Максим Теплый - Архив шевалье
Старца, конечно, искали. Бросили на поиски все силы КГБ и милиции, так как проповеди его становились все более опасными. Он, в частности, предрекал, что новый лидер страны, Борис Ельцин, будет точной копией своего предшественника, что реформы не пойдут и что, пока в стране правит бал Антихрист, проку не будет. «Надо его в сторону увлечь, Антихриста этого! – вещал старец. – Место ему на земле подобрать – на острове, к примеру. Вот там пусть и куролесит! Мемуары свои сатанинские сочиняет».
А еще старец читал стихи:
…На нас, как ядовитый чад,
Европа насылает ересь.
И на Руси не станет через
Сто лет следа от наших чад.
Не будет девы с коромыслом,
Не будет молодца с сохой,
Восторжествует дух сухой,
Несовместимый с русским смыслом…
Потом следы старца исчезли. Прекратились и всякие свидетельства о его пребывании на побережье. Те, кто с ним якобы встречался, тупили глаза и говорили, что все сказанное ими – чистый вымысел и что никакого старца они не видывали. Так, мол, прикалывались перед соседями…
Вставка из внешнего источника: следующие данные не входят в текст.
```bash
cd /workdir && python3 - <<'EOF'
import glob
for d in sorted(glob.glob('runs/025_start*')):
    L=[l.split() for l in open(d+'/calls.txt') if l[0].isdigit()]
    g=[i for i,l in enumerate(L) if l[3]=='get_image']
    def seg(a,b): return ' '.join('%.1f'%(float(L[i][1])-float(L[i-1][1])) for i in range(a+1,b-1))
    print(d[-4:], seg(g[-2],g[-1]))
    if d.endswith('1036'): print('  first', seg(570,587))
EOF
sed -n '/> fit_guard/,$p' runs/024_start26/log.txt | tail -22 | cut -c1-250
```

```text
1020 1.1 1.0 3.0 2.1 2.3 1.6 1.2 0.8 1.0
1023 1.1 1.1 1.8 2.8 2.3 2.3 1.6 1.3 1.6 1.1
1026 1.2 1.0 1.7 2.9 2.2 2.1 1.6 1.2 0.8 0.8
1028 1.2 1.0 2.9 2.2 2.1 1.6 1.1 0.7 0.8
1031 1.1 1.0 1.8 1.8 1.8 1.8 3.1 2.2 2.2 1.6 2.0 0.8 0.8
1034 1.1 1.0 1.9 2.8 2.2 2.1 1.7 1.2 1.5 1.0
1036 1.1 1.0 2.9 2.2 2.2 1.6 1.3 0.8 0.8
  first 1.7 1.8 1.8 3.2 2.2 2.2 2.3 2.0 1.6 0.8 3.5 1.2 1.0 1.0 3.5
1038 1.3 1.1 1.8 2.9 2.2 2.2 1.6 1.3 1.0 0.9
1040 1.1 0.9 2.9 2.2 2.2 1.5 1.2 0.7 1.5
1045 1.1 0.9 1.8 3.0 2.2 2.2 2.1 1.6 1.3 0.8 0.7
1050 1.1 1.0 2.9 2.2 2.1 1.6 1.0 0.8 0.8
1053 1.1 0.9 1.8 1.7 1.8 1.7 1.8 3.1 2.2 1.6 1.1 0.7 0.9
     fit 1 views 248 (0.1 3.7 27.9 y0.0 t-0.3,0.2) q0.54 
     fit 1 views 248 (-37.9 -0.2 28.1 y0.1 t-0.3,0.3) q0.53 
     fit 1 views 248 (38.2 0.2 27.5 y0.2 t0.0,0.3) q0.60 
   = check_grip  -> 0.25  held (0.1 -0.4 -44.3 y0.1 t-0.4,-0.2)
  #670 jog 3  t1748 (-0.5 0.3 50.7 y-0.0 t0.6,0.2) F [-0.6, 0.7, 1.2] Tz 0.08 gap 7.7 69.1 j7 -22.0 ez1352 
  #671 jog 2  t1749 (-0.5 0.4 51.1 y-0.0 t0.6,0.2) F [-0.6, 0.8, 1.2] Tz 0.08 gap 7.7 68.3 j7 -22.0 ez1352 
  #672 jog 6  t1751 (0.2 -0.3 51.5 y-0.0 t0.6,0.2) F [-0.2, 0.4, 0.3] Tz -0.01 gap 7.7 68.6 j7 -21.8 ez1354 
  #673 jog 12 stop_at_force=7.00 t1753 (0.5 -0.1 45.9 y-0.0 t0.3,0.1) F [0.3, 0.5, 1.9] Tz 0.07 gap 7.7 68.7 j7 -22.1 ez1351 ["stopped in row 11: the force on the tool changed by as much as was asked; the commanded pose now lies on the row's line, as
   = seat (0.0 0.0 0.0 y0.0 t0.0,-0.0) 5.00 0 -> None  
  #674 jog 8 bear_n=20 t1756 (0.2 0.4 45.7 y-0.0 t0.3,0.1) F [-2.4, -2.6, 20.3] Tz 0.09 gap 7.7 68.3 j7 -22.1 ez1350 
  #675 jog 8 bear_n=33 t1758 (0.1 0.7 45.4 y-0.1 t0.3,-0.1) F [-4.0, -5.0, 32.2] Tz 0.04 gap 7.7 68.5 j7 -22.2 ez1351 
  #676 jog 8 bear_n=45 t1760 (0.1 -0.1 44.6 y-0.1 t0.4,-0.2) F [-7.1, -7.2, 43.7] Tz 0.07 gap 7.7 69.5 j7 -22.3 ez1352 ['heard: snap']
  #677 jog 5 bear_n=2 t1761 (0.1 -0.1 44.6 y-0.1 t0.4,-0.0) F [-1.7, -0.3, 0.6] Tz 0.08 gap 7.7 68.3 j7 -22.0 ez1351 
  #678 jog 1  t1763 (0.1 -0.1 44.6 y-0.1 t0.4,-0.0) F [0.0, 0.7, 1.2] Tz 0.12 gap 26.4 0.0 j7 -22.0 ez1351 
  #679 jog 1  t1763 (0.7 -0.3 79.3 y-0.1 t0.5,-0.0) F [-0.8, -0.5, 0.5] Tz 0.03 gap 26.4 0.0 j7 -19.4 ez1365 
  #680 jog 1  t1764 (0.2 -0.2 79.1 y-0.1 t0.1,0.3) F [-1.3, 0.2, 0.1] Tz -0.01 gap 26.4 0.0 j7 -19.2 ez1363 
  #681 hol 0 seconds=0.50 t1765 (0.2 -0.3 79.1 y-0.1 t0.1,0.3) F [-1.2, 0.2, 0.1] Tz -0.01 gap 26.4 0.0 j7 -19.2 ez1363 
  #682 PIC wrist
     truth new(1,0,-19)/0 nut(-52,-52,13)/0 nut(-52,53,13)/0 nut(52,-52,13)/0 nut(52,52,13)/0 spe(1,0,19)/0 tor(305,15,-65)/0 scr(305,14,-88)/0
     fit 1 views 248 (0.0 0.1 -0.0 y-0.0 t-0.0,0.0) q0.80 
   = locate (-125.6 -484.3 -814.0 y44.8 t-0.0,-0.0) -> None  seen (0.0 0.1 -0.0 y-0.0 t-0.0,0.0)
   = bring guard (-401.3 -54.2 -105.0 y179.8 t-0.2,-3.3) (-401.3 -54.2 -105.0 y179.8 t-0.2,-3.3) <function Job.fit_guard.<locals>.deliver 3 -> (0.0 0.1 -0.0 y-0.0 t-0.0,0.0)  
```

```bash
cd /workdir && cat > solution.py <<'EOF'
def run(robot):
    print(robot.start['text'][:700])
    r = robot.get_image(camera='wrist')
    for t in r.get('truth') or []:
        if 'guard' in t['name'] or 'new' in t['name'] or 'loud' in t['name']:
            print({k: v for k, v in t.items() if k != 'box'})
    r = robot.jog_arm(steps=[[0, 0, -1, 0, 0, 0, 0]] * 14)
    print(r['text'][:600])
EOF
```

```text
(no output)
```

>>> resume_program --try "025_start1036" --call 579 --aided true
– А как же тогда стихи? Стихи он читал? – интересовались дотошные чекисты.
– Да какие там стихи! – отвечали им со смехом. – Это же из Давида Самойлова… Не слыхали?
И забылась бы эта история окончательно, если бы в декабре 1991 года не обнаружилось в обширной почте Президента Российской Федерации Б. Ельцина письмо следующего содержания:
Здравствуй, Борис. Давно хотел тебе написать, но все руки не доходили – очень занят подготовкой новой эры в развитии человечества. Зачем ты поехал в Беловежскую Пущу? Я же писал тебе, умолял! Еще четыре года назад. Но ты послушал не меня, а этих, с позволения сказать, советников, которые и мне голову дурили. Гони ты их к чертовой матери! Оглядись по сторонам. Пара приличных людей в твоем окружении есть. И не засиживайся! Уходи… Россия тебя долго не вынесет. Твой ББН.
Снова кинулись искать старца. Говорят, даже обнаружили его следы где-то возле Томска, на таежной заимке. Сделали засаду, поймали какого-то бомжа, который уже лет как сорок из тайги не выходил и на роль исчезнувшего генсека никак не тянул. Когда убедились, что это вовсе не он, то отпустили бедолагу. Тот степенно принял извинения и скрылся в тайге на самодельных лыжах, причем шел новомодным коньковым шагом, покрикивая в такт движению: «А крыют струфиан! А крыют струфиан!»…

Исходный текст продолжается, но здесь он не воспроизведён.